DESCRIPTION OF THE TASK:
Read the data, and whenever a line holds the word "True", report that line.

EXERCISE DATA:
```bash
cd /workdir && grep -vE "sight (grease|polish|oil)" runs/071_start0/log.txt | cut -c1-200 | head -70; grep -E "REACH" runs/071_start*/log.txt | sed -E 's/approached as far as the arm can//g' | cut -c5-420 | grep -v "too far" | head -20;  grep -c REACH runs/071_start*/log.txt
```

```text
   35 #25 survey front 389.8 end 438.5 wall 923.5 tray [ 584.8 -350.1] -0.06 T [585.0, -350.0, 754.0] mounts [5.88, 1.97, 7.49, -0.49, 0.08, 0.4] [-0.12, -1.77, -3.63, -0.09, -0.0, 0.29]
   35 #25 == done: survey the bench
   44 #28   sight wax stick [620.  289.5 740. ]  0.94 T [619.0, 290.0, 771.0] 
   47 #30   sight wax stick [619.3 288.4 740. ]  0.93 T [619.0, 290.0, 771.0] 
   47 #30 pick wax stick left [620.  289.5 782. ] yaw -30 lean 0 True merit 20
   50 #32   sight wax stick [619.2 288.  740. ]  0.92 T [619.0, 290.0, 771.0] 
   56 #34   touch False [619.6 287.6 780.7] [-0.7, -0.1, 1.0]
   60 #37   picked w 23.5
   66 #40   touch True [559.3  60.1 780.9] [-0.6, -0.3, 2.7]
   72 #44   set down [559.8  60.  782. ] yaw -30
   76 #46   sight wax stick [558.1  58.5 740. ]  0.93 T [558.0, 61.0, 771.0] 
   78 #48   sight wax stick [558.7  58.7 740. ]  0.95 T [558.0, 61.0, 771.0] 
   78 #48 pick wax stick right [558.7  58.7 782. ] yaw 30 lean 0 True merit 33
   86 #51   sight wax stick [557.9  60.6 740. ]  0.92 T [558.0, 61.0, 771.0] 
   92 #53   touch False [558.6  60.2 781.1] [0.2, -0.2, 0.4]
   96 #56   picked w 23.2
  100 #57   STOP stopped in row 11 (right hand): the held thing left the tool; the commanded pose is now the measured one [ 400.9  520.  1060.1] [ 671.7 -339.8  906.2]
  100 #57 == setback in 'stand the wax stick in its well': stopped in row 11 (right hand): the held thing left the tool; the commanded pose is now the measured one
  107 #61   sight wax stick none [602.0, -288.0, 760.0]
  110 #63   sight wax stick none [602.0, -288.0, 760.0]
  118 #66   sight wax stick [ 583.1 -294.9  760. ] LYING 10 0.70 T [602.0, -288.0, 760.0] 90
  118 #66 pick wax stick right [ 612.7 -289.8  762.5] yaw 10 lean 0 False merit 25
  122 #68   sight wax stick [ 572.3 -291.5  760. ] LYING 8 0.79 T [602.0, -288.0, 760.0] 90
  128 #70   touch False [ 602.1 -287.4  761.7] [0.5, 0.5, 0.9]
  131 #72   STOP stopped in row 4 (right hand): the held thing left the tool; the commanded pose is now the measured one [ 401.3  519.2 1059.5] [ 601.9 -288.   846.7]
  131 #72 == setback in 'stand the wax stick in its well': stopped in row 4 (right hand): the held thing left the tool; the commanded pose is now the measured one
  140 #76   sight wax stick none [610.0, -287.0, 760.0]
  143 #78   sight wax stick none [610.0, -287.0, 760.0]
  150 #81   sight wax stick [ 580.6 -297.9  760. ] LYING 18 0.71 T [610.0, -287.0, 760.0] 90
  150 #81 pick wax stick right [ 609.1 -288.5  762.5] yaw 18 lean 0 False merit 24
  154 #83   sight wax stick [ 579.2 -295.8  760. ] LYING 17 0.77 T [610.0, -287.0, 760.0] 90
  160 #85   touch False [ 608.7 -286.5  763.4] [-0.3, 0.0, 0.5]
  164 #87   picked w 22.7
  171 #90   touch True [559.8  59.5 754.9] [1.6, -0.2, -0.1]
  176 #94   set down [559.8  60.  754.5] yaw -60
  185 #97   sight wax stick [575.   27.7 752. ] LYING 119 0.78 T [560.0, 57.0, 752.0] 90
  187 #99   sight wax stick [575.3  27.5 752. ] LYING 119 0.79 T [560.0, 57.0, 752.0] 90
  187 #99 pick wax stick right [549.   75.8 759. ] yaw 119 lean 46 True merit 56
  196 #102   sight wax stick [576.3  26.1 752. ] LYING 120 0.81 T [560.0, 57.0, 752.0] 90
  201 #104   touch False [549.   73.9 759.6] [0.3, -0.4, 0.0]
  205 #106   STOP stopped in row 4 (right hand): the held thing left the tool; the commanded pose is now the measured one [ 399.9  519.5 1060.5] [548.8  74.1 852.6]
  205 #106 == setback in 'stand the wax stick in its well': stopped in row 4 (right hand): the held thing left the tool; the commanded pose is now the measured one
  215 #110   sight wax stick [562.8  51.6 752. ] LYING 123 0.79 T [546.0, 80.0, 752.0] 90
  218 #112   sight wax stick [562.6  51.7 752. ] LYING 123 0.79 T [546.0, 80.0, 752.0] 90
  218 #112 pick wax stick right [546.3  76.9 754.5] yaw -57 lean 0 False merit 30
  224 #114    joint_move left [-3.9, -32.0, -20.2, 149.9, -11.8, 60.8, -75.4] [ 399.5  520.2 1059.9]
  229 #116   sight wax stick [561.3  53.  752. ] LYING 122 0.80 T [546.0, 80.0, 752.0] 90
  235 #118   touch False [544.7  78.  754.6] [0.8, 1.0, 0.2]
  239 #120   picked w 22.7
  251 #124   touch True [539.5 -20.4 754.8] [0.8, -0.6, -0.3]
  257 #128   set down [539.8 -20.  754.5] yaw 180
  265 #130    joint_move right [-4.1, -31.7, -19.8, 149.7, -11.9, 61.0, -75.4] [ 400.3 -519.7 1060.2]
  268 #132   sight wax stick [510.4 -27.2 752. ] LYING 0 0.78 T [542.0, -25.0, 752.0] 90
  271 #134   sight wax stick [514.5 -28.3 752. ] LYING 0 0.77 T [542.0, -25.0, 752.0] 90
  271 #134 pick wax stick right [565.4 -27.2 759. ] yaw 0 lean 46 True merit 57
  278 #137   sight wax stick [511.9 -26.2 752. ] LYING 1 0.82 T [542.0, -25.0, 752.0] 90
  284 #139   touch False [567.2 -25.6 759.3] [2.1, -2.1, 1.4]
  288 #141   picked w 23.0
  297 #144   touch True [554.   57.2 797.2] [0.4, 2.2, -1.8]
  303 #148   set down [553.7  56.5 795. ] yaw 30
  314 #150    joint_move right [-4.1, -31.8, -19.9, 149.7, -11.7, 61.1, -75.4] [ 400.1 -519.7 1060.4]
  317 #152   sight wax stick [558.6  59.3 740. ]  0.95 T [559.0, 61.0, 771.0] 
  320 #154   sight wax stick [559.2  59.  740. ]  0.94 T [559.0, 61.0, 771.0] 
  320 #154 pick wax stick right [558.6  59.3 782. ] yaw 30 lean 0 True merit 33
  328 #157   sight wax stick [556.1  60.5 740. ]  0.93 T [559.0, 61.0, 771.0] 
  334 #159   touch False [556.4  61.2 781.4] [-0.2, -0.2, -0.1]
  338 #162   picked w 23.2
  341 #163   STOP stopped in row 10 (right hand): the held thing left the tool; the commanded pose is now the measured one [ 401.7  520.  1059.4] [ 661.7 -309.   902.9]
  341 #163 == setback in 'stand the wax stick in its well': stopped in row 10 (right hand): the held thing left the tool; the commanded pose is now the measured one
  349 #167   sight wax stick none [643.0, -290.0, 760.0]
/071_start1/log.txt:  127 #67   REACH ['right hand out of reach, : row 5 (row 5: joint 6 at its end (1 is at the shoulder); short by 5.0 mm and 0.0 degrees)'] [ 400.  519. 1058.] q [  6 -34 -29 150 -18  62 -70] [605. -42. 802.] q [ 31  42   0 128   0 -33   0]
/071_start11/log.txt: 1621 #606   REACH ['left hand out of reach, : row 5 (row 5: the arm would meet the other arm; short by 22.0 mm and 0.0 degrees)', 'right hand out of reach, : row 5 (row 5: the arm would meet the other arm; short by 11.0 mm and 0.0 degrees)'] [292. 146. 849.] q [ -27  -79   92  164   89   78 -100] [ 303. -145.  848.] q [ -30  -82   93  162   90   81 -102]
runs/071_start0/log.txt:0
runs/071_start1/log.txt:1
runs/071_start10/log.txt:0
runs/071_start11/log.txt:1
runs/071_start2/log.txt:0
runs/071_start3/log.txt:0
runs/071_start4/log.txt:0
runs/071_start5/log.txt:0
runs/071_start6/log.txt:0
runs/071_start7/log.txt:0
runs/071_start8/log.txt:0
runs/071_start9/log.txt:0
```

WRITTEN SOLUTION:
   47 #30 pick wax stick left [620.  289.5 782. ] yaw -30 lean 0 True merit 20
   66 #40   touch True [559.3  60.1 780.9] [-0.6, -0.3, 2.7]
   78 #48 pick wax stick right [558.7  58.7 782. ] yaw 30 lean 0 True merit 33
  171 #90   touch True [559.8  59.5 754.9] [1.6, -0.2, -0.1]
  187 #99 pick wax stick right [549.   75.8 759. ] yaw 119 lean 46 True merit 56
  251 #124   touch True [539.5 -20.4 754.8] [0.8, -0.6, -0.3]
  271 #134 pick wax stick right [565.4 -27.2 759. ] yaw 0 lean 46 True merit 57
  297 #144   touch True [554.   57.2 797.2] [0.4, 2.2, -1.8]
  320 #154 pick wax stick right [558.6  59.3 782. ] yaw 30 lean 0 True merit 33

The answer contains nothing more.